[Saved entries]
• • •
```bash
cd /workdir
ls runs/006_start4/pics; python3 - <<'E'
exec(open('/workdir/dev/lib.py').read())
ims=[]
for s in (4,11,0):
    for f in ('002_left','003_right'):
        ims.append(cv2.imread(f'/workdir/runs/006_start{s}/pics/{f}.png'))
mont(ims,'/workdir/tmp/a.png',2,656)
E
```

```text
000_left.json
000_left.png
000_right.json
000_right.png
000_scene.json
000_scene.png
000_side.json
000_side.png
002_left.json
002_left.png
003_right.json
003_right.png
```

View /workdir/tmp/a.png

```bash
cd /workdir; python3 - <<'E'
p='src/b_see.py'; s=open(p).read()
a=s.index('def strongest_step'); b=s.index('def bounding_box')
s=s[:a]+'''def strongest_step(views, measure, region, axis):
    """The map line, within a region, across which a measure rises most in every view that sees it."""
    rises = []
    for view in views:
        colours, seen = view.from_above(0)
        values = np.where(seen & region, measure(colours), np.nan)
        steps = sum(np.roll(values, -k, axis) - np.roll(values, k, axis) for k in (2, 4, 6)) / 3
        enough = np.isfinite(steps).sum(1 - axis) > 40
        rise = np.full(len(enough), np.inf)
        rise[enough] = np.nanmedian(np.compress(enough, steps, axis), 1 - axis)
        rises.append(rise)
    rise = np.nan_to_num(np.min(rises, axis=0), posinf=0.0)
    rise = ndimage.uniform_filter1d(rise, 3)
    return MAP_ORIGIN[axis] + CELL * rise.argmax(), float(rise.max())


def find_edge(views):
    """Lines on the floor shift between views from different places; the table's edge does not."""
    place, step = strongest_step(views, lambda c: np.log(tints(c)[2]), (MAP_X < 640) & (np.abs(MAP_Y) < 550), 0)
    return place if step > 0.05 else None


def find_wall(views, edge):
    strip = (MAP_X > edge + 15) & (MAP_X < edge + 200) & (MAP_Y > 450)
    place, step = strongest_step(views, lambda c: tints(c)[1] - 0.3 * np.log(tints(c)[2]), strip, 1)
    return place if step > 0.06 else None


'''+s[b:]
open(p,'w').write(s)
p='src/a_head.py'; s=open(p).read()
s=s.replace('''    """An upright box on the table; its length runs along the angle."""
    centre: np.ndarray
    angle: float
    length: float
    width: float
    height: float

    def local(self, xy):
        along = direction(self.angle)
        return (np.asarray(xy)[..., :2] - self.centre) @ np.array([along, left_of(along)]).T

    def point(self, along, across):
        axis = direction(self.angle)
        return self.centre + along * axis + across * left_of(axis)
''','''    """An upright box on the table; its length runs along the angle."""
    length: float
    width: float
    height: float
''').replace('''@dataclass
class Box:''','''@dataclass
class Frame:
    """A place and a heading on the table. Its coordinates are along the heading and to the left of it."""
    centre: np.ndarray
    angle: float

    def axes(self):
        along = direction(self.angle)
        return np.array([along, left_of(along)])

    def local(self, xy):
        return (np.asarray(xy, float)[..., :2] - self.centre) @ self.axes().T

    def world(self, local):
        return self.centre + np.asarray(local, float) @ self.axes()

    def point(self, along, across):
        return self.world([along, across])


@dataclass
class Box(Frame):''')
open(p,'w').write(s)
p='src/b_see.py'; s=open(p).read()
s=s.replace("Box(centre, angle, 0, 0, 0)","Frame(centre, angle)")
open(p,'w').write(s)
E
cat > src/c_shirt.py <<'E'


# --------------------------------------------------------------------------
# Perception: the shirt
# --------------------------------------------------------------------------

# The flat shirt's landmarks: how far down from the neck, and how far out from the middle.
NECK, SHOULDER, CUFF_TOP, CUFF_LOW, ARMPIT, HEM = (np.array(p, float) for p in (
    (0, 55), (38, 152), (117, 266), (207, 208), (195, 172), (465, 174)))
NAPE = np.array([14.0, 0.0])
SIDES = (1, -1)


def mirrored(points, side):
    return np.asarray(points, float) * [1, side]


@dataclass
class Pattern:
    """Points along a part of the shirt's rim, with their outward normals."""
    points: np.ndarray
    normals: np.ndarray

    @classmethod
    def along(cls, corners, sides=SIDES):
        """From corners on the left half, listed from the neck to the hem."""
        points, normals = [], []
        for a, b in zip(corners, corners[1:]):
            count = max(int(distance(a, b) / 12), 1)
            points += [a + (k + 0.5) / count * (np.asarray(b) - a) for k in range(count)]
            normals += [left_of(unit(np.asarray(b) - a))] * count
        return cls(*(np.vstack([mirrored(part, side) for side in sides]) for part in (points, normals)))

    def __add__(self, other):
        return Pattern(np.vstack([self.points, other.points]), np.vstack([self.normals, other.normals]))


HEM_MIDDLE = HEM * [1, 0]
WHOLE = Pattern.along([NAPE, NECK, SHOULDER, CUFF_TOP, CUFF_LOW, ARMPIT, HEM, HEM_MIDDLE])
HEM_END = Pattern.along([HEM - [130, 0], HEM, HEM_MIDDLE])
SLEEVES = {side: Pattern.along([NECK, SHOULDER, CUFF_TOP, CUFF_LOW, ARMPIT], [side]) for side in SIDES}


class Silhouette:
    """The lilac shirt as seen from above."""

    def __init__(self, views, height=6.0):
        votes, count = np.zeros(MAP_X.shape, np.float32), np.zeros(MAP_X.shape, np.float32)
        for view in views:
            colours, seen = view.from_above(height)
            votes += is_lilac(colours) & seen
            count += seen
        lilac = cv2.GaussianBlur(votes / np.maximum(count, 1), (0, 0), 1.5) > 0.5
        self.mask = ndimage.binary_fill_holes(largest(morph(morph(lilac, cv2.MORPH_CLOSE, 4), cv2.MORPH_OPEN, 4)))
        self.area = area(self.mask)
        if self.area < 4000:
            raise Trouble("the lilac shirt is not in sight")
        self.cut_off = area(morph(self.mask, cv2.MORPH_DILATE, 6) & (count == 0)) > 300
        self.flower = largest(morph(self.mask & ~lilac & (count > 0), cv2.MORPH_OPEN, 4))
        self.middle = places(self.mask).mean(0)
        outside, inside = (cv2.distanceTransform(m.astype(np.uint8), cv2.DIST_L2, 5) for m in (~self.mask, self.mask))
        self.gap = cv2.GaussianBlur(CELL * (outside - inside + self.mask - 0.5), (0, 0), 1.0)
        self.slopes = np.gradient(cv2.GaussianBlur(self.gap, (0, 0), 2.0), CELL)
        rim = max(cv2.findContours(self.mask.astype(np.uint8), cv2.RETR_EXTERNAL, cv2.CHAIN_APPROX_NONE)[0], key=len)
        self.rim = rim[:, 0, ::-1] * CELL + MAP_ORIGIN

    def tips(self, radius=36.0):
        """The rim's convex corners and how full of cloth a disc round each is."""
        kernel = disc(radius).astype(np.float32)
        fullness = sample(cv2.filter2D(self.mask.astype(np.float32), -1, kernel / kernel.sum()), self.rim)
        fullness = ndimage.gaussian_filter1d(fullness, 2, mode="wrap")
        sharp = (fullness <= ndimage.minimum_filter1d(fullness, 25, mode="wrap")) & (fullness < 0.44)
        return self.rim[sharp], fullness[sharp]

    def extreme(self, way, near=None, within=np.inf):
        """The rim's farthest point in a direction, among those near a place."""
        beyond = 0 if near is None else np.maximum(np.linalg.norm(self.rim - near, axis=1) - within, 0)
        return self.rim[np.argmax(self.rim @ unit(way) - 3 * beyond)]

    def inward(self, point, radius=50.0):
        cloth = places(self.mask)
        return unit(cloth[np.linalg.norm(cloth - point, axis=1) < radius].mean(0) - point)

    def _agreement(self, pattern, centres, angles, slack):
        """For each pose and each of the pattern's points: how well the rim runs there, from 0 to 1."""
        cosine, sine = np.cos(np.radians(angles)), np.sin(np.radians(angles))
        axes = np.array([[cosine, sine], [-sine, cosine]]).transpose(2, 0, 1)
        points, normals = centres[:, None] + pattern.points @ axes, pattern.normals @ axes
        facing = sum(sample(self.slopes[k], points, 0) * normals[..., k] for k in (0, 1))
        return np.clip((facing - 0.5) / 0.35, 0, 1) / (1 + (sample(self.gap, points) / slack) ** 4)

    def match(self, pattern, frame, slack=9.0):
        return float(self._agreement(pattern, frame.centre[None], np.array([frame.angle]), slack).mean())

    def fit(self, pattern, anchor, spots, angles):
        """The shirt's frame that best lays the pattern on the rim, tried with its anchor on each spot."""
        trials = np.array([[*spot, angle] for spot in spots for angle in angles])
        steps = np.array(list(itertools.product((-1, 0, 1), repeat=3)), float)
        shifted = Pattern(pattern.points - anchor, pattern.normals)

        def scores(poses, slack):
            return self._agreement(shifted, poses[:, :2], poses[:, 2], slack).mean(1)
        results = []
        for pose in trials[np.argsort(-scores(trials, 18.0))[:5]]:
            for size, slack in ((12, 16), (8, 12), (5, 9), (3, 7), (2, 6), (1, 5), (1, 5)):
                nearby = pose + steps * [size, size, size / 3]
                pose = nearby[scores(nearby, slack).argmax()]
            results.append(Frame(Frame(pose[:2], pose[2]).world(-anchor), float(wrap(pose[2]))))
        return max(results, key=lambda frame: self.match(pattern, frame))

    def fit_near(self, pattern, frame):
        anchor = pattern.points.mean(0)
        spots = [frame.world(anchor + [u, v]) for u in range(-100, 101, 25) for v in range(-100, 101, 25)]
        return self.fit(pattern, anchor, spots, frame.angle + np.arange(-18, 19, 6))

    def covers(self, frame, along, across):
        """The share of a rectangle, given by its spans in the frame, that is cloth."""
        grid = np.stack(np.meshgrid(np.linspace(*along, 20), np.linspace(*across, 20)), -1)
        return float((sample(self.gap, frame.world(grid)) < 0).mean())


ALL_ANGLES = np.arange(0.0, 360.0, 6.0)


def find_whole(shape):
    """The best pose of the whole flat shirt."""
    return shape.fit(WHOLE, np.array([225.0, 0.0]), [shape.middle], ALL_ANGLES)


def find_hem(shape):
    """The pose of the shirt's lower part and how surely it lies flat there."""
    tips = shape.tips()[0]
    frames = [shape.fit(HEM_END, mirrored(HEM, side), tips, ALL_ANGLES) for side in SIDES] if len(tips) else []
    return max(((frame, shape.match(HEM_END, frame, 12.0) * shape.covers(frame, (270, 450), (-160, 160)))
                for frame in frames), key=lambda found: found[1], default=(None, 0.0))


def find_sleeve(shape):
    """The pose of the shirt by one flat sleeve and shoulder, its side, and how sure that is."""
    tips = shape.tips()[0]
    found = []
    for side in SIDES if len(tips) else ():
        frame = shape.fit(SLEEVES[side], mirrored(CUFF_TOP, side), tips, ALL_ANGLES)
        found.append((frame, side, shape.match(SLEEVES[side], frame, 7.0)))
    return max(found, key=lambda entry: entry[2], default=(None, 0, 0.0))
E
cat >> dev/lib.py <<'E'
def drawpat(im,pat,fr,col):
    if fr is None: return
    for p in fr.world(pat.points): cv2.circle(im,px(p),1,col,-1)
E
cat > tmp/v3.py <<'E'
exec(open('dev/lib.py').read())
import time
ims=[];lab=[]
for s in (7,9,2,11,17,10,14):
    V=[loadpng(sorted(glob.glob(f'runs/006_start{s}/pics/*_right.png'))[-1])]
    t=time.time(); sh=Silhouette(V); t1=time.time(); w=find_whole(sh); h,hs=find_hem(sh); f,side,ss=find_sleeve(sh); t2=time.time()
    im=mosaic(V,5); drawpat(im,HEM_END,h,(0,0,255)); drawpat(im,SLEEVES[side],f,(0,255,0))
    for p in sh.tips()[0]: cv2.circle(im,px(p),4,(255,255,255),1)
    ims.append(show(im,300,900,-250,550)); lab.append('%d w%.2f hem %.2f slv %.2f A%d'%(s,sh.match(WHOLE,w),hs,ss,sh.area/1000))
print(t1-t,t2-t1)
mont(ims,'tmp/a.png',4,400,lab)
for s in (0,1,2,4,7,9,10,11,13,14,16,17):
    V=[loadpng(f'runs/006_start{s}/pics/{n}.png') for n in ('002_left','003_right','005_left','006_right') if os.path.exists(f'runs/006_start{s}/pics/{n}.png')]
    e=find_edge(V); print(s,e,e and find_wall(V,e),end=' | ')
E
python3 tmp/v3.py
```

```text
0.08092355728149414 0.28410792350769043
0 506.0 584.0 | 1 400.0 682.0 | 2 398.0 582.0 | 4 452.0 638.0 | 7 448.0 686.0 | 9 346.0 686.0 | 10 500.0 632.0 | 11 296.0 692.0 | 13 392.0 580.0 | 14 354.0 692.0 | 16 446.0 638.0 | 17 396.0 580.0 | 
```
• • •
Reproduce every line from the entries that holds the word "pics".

ls runs/006_start4/pics; python3 - <<'E'
        ims.append(cv2.imread(f'/workdir/runs/006_start{s}/pics/{f}.png'))
    V=[loadpng(sorted(glob.glob(f'runs/006_start{s}/pics/*_right.png'))[-1])]
    V=[loadpng(f'runs/006_start{s}/pics/{n}.png') for n in ('002_left','003_right','005_left','006_right') if os.path.exists(f'runs/006_start{s}/pics/{n}.png')]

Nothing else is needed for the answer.